The Crucifixion
7:00 AMMatthias Grünewald, The Crucifixion, 1511-16 |
The painting is not supposed to express Grünewald’s ideas as a painter or thoughts on life, rather teach the illiterate poor about their God and his sacrifice. The painting as a whole screams death, dying, betrayal, and sacrifice. The cross looks thrown together at the last minute, and the beams look raw and crude. Christ dies in the barren dessert with a ghoulish yellow light in the distance. The off-putting Christ is not intended to connect to the everyday viewer, but instead the patients in the monastery. A porcelain-skinned savior does no good to them while their bodies are deteriorating and dying from the outside in. Christ mirrors their pain in his own suffering on the cross, allowing them to be a step closer to God.

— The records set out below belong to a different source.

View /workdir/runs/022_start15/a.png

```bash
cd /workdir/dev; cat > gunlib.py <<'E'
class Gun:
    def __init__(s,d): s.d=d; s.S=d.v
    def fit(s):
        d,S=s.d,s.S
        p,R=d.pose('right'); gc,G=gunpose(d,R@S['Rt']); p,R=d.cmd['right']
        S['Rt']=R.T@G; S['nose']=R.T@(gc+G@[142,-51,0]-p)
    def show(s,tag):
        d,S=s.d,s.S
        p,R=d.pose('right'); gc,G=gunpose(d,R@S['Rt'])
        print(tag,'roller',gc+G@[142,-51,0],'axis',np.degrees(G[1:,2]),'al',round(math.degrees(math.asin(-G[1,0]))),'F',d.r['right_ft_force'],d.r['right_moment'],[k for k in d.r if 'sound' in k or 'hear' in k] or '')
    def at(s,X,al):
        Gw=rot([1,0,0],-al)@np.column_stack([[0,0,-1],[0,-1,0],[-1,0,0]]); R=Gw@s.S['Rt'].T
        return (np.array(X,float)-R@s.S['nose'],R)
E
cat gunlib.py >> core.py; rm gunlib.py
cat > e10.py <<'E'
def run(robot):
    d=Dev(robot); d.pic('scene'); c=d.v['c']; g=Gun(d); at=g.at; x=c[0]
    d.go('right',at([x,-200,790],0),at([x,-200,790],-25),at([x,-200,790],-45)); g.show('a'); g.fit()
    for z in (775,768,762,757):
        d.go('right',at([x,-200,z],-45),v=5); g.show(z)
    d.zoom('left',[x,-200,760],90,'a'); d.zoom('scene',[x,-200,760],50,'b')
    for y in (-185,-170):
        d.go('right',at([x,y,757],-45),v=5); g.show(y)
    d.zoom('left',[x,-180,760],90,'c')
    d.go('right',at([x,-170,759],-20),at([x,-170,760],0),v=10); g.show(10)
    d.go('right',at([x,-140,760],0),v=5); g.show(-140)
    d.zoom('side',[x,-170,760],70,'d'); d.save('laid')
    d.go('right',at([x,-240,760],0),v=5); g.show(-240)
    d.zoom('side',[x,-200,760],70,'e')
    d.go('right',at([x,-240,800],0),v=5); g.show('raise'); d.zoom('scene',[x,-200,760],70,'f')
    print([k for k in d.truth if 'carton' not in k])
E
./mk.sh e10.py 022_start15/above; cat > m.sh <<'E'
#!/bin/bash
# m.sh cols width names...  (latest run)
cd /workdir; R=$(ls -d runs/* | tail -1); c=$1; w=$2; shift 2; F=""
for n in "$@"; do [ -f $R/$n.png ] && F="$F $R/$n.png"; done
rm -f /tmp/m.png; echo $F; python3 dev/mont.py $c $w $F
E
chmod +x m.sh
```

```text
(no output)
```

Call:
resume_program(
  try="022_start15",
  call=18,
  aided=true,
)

Little is actually known about Matthias Grünewald, only one of his contemporaries, Albert Durer actually rose to modern day fame. However, the altarpiece gives us an introspective look into his life and emotional state. The painting feels as though Grünewald has put his soul into it. He has workedto allow the viewer to not only look, but also to feel. If the viewer doesn’t react to the dying Christ reaching out for a help that never comes, well, they aren’t looking close enough. One cannot walk away from the painting feeling a sense of happiness for the redemption that awaits them, because how can one feel redeemed when they have caused this man so much anguish? Clearly one man, Paul Hindemith, was touched so much so that he wrote an opera about Matthias Grünewald called Mathis der Maler. Clearly Hindemith is singing Grünewald’s praises, as am I.